Support and connection are also the central themes in Young Mothers by Jean-Pierre and Luc Dardenne, who won the Best Screenplay award. The film interweaves some stories of teenage girls at the threshold of motherhood, none of them fully ready — emotionally, socially, or otherwise. One hopes to place her child with a wealthy family; another tries to understand why her own mother abandoned her; a third decides to raise the child herself. Despite their hardships, the Dardenne brothers offer a hopeful message: support from a grandmother, a social worker, or a friend can make all the difference. Compassion is the seed of every future family.
British director Lynne Ramsay also explores motherhood in Die, My Love, a raw portrayal of postpartum depression. Jennifer Lawrence plays a young woman spiraling after marrying a man (Robert Pattinson) who remains childishly detached. Her rebellion — manic, destructive — is a cry for freedom within the constraints of domestic life. Ramsay presents it as a necessary act of self-assertion.

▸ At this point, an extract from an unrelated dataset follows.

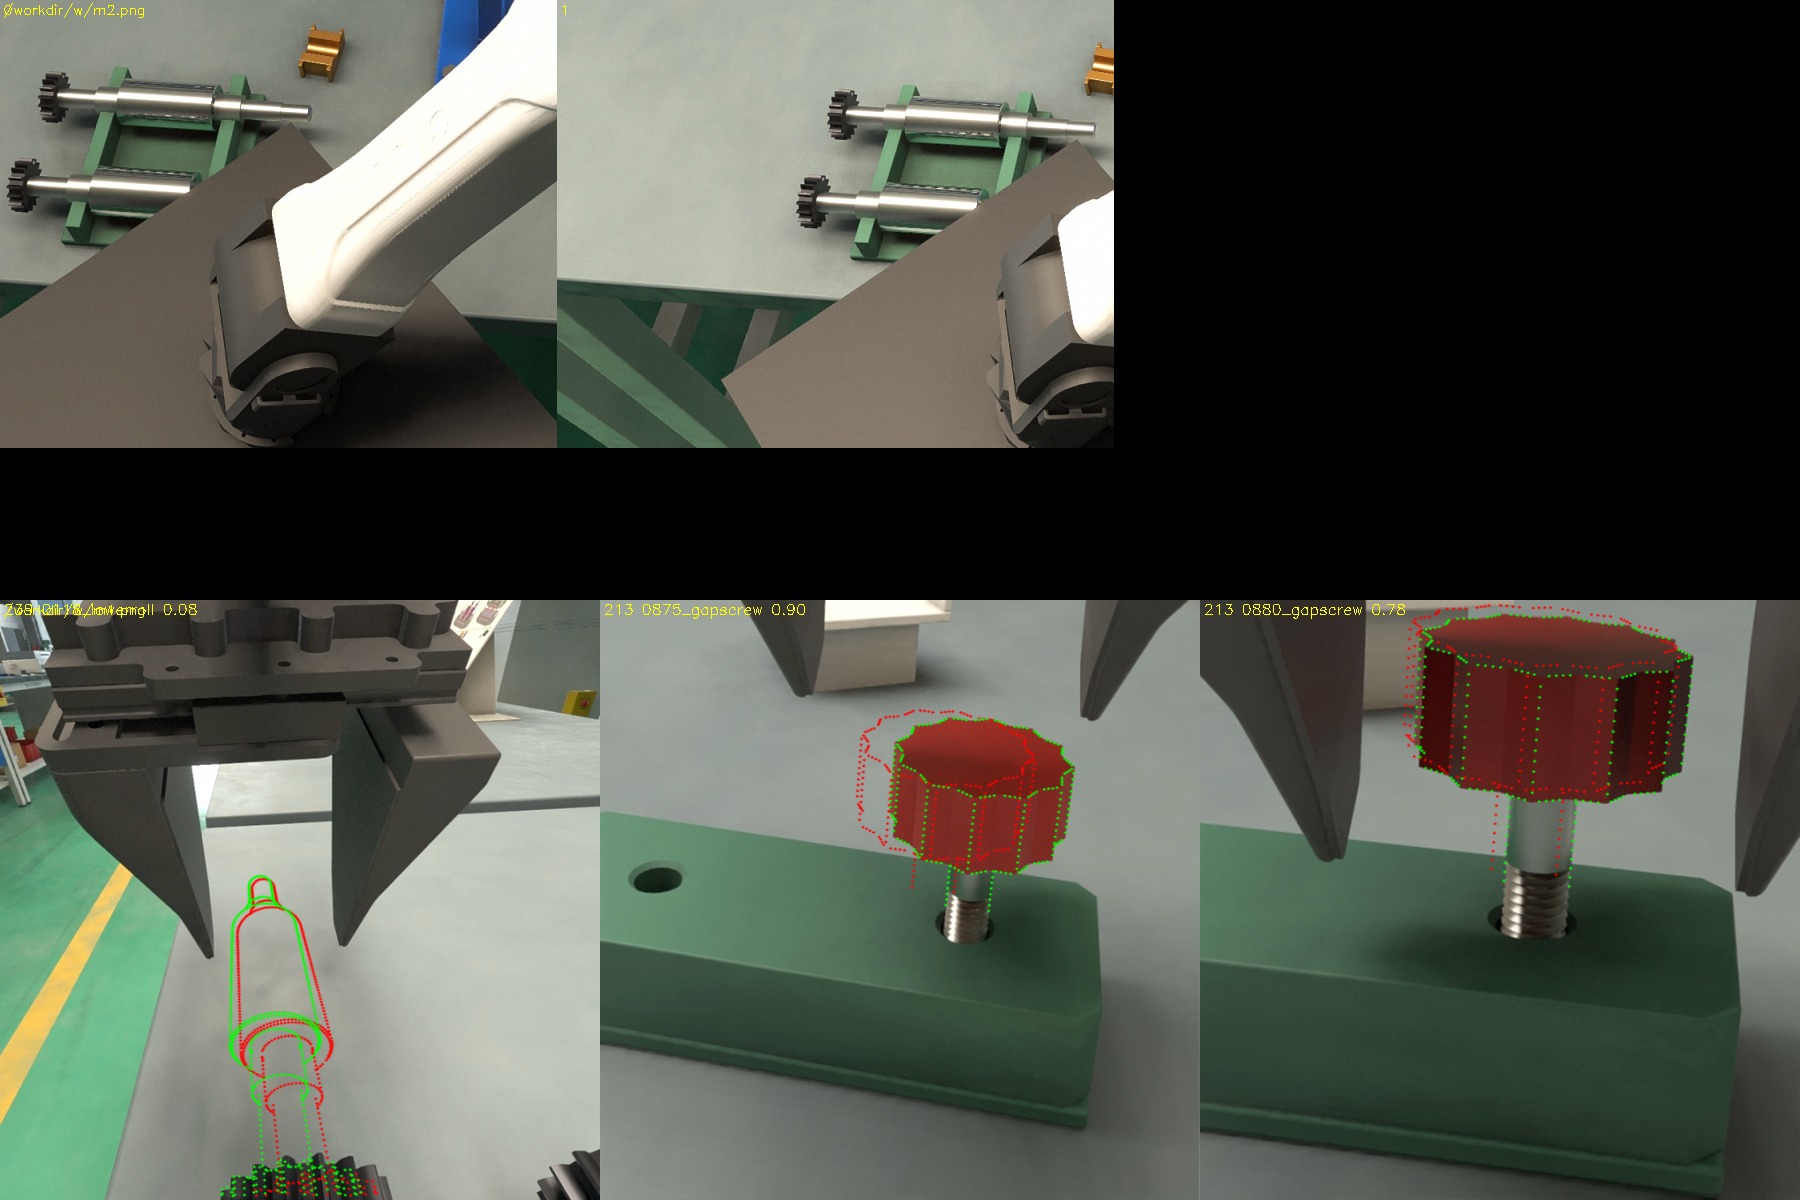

But family isn’t always conflict and trauma. Love That Remains, a tender Icelandic film by Hlynur Pálmason, finds warmth even after divorce. Set on a windswept, deserted island, the film shows how shared memories and passing seasons can preserve love long after a family has formally broken apart.
A more radical take appears in The Chronology of Water, Kristen Stewart’s directorial debut in Un Certain Regard. Based on Lidia Yuknavitch’s memoir, the film is an intense exploration of sexual trauma inflicted by an authoritarian father. Imogen Poots gives a haunting performance as a failed swimmer spiraling through addiction, toxic relationships, miscarriage, and ultimately — self-discovery through literature. Stewart crafts a powerful, redemptive narrative, arguing that healing is possible with the right tools and support.
Family is not always defined by blood or romance — sometimes it is chosen, built around shared values and companionship. Ultimately, it’s about friendship. That’s the message in Eleanor the Great, Scarlett Johansson’s tender directorial debut in Un Certain Regard. June Squibb shines as 94-year-old Eleanor Morgenstein, who, after the death of her longtime companion, begins to adopt her friend’s life story as her own. It’s a poignant tale of love and survival, rooted in deep friendship — one of the few stories at Cannes this year to feature a Holocaust survivor.
And finally, Richard Linklater brought to Cannes one of the most stylish and affectionate tributes to cinema itself: Nouvelle Vague, a film about the making of À bout de souffle, Godard’s legendary masterpiece starring Belmondo and Seberg. Fittingly titled, the film is dedicated to the iconic figures of the French New Wave — Truffaut, Chabrol, Rohmer, Rivette, and above all, Godard and his cinematographer Raoul Coutard. At the heart of this light and playful film is the camaraderie of these young artists. The film eagerly absorbs every phrase uttered by Godard on set, every joke by Belmondo or ironic remark by Seberg, every bit of advice from Roberto Rossellini, Robert Bresson, or Jean-Pierre Melville, every creative decision discovered by the crew. Such deep mutual understanding is only possible in a happy family. On that legendary shoot, they forged not just a new cinematic language, but a family bound by passion, purpose, and a vision of the future.